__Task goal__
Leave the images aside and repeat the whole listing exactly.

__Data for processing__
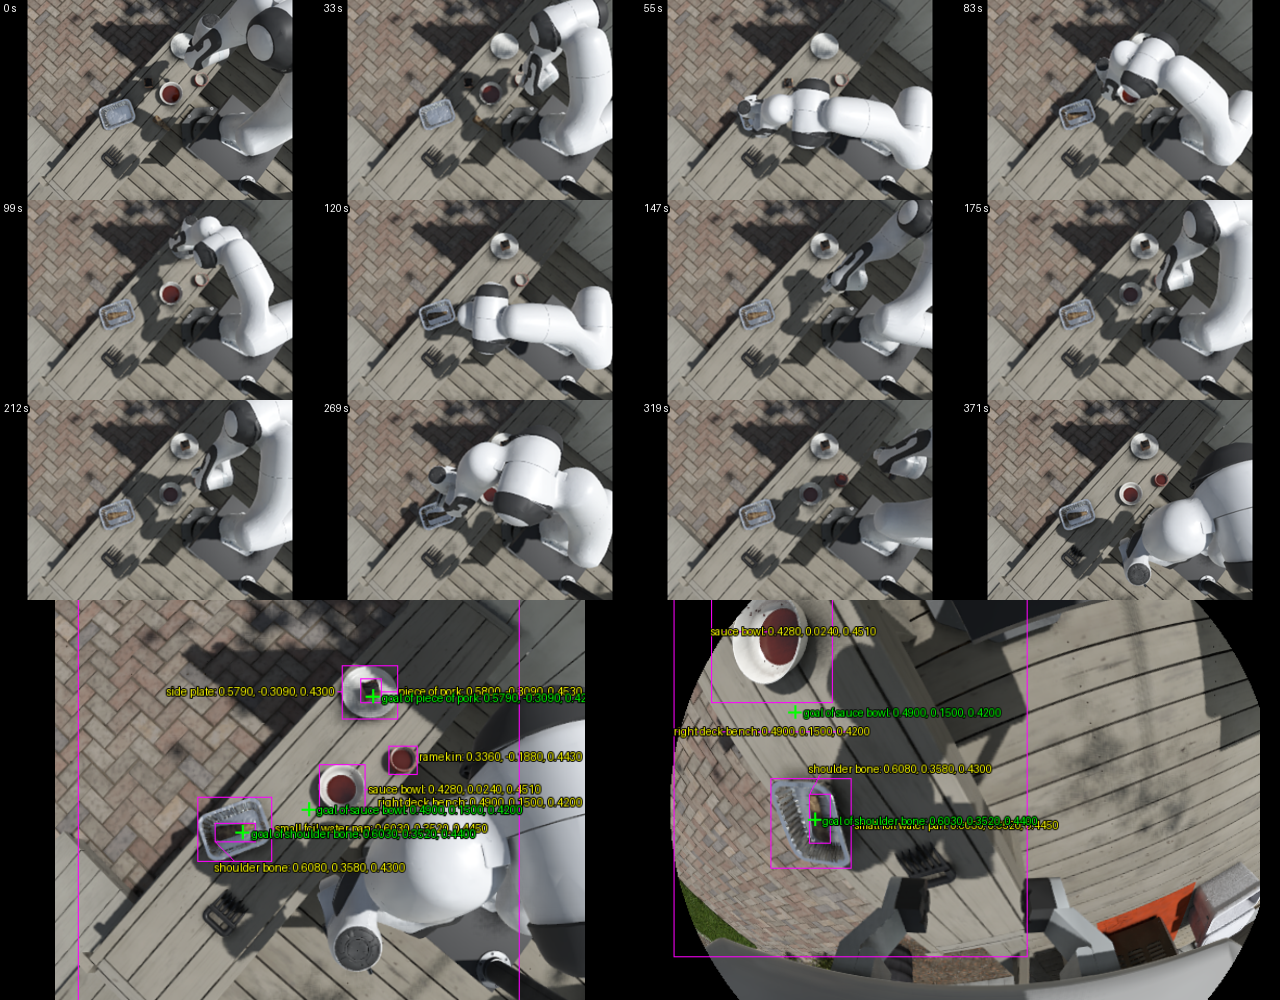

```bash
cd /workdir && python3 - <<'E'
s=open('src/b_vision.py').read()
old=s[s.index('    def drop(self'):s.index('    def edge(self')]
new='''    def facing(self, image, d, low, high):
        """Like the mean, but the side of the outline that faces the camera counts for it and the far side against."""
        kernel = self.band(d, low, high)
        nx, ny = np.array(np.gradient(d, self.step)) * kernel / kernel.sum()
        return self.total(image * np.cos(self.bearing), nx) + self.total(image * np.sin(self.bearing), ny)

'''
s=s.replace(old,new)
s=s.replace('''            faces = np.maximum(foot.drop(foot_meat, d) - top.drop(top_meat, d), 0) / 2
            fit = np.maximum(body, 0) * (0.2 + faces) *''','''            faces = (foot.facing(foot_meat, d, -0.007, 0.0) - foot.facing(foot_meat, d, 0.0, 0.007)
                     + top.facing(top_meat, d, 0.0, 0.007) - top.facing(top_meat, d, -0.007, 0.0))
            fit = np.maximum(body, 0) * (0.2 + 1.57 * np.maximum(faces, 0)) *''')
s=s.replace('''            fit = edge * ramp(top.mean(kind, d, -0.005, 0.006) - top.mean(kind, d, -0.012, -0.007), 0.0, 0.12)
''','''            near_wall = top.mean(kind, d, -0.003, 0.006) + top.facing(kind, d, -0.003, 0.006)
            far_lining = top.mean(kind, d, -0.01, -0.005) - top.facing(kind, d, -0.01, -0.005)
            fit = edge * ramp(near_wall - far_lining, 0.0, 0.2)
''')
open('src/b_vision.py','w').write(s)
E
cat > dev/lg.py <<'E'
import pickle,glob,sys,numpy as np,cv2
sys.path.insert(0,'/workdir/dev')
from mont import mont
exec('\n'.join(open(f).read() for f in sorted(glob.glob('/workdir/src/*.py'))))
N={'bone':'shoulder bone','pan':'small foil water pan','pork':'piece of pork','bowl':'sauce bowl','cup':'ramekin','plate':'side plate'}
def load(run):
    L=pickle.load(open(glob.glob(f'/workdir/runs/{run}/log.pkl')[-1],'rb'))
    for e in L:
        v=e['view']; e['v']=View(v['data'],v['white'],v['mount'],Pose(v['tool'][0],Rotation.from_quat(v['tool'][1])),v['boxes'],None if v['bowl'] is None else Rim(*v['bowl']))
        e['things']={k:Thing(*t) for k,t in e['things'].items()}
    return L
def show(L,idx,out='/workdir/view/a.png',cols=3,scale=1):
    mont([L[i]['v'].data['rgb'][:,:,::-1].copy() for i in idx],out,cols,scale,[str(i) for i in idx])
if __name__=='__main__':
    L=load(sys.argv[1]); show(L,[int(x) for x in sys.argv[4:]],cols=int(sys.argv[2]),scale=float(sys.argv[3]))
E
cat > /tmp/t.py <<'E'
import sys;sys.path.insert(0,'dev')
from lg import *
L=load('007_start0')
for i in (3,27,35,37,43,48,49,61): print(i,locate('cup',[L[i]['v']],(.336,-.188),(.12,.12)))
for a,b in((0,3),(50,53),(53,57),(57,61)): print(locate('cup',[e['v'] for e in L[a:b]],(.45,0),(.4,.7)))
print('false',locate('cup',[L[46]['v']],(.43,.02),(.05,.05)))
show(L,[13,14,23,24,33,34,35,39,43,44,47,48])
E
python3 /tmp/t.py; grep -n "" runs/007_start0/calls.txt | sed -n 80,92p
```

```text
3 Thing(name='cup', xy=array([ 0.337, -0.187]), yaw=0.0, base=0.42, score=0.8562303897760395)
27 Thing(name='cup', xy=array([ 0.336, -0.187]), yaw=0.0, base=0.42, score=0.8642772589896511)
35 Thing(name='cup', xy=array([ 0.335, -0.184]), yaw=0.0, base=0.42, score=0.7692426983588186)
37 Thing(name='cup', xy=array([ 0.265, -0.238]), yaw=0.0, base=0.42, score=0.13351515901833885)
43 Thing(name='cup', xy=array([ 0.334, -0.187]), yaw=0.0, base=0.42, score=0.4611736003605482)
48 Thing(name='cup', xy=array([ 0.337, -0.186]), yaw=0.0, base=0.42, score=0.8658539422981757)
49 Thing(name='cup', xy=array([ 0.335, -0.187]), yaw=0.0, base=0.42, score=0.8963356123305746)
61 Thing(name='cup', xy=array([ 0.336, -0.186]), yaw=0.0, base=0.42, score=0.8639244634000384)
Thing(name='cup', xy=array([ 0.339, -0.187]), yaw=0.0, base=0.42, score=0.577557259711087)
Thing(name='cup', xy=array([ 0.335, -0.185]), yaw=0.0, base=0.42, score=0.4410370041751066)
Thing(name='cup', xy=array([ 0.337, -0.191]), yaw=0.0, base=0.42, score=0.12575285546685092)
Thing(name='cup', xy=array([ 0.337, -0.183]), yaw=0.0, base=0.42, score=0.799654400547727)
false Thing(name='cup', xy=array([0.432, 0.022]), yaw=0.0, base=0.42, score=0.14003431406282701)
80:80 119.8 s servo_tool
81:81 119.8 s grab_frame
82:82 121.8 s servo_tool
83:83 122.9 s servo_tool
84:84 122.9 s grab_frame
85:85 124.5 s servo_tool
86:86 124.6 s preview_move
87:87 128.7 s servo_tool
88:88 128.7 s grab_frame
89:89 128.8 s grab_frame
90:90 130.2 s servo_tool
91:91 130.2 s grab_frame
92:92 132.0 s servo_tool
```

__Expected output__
```bash
cd /workdir && python3 - <<'E'
s=open('src/b_vision.py').read()
old=s[s.index('    def drop(self'):s.index('    def edge(self')]
new='''    def facing(self, image, d, low, high):
        """Like the mean, but the side of the outline that faces the camera counts for it and the far side against."""
        kernel = self.band(d, low, high)
        nx, ny = np.array(np.gradient(d, self.step)) * kernel / kernel.sum()
        return self.total(image * np.cos(self.bearing), nx) + self.total(image * np.sin(self.bearing), ny)

'''
s=s.replace(old,new)
s=s.replace('''            faces = np.maximum(foot.drop(foot_meat, d) - top.drop(top_meat, d), 0) / 2
            fit = np.maximum(body, 0) * (0.2 + faces) *''','''            faces = (foot.facing(foot_meat, d, -0.007, 0.0) - foot.facing(foot_meat, d, 0.0, 0.007)
                     + top.facing(top_meat, d, 0.0, 0.007) - top.facing(top_meat, d, -0.007, 0.0))
            fit = np.maximum(body, 0) * (0.2 + 1.57 * np.maximum(faces, 0)) *''')
s=s.replace('''            fit = edge * ramp(top.mean(kind, d, -0.005, 0.006) - top.mean(kind, d, -0.012, -0.007), 0.0, 0.12)
''','''            near_wall = top.mean(kind, d, -0.003, 0.006) + top.facing(kind, d, -0.003, 0.006)
            far_lining = top.mean(kind, d, -0.01, -0.005) - top.facing(kind, d, -0.01, -0.005)
            fit = edge * ramp(near_wall - far_lining, 0.0, 0.2)
''')
open('src/b_vision.py','w').write(s)
E
cat > dev/lg.py <<'E'
import pickle,glob,sys,numpy as np,cv2
sys.path.insert(0,'/workdir/dev')
from mont import mont
exec('\n'.join(open(f).read() for f in sorted(glob.glob('/workdir/src/*.py'))))
N={'bone':'shoulder bone','pan':'small foil water pan','pork':'piece of pork','bowl':'sauce bowl','cup':'ramekin','plate':'side plate'}
def load(run):
    L=pickle.load(open(glob.glob(f'/workdir/runs/{run}/log.pkl')[-1],'rb'))
    for e in L:
        v=e['view']; e['v']=View(v['data'],v['white'],v['mount'],Pose(v['tool'][0],Rotation.from_quat(v['tool'][1])),v['boxes'],None if v['bowl'] is None else Rim(*v['bowl']))
        e['things']={k:Thing(*t) for k,t in e['things'].items()}
    return L
def show(L,idx,out='/workdir/view/a.png',cols=3,scale=1):
    mont([L[i]['v'].data['rgb'][:,:,::-1].copy() for i in idx],out,cols,scale,[str(i) for i in idx])
if __name__=='__main__':
    L=load(sys.argv[1]); show(L,[int(x) for x in sys.argv[4:]],cols=int(sys.argv[2]),scale=float(sys.argv[3]))
E
cat > /tmp/t.py <<'E'
import sys;sys.path.insert(0,'dev')
from lg import *
L=load('007_start0')
for i in (3,27,35,37,43,48,49,61): print(i,locate('cup',[L[i]['v']],(.336,-.188),(.12,.12)))
for a,b in((0,3),(50,53),(53,57),(57,61)): print(locate('cup',[e['v'] for e in L[a:b]],(.45,0),(.4,.7)))
print('false',locate('cup',[L[46]['v']],(.43,.02),(.05,.05)))
show(L,[13,14,23,24,33,34,35,39,43,44,47,48])
E
python3 /tmp/t.py; grep -n "" runs/007_start0/calls.txt | sed -n 80,92p
```

```text
3 Thing(name='cup', xy=array([ 0.337, -0.187]), yaw=0.0, base=0.42, score=0.8562303897760395)
27 Thing(name='cup', xy=array([ 0.336, -0.187]), yaw=0.0, base=0.42, score=0.8642772589896511)
35 Thing(name='cup', xy=array([ 0.335, -0.184]), yaw=0.0, base=0.42, score=0.7692426983588186)
37 Thing(name='cup', xy=array([ 0.265, -0.238]), yaw=0.0, base=0.42, score=0.13351515901833885)
43 Thing(name='cup', xy=array([ 0.334, -0.187]), yaw=0.0, base=0.42, score=0.4611736003605482)
48 Thing(name='cup', xy=array([ 0.337, -0.186]), yaw=0.0, base=0.42, score=0.8658539422981757)
49 Thing(name='cup', xy=array([ 0.335, -0.187]), yaw=0.0, base=0.42, score=0.8963356123305746)
61 Thing(name='cup', xy=array([ 0.336, -0.186]), yaw=0.0, base=0.42, score=0.8639244634000384)
Thing(name='cup', xy=array([ 0.339, -0.187]), yaw=0.0, base=0.42, score=0.577557259711087)
Thing(name='cup', xy=array([ 0.335, -0.185]), yaw=0.0, base=0.42, score=0.4410370041751066)
Thing(name='cup', xy=array([ 0.337, -0.191]), yaw=0.0, base=0.42, score=0.12575285546685092)
Thing(name='cup', xy=array([ 0.337, -0.183]), yaw=0.0, base=0.42, score=0.799654400547727)
false Thing(name='cup', xy=array([0.432, 0.022]), yaw=0.0, base=0.42, score=0.14003431406282701)
80:80 119.8 s servo_tool
81:81 119.8 s grab_frame
82:82 121.8 s servo_tool
83:83 122.9 s servo_tool
84:84 122.9 s grab_frame
85:85 124.5 s servo_tool
86:86 124.6 s preview_move
87:87 128.7 s servo_tool
88:88 128.7 s grab_frame
89:89 128.8 s grab_frame
90:90 130.2 s servo_tool
91:91 130.2 s grab_frame
92:92 132.0 s servo_tool
```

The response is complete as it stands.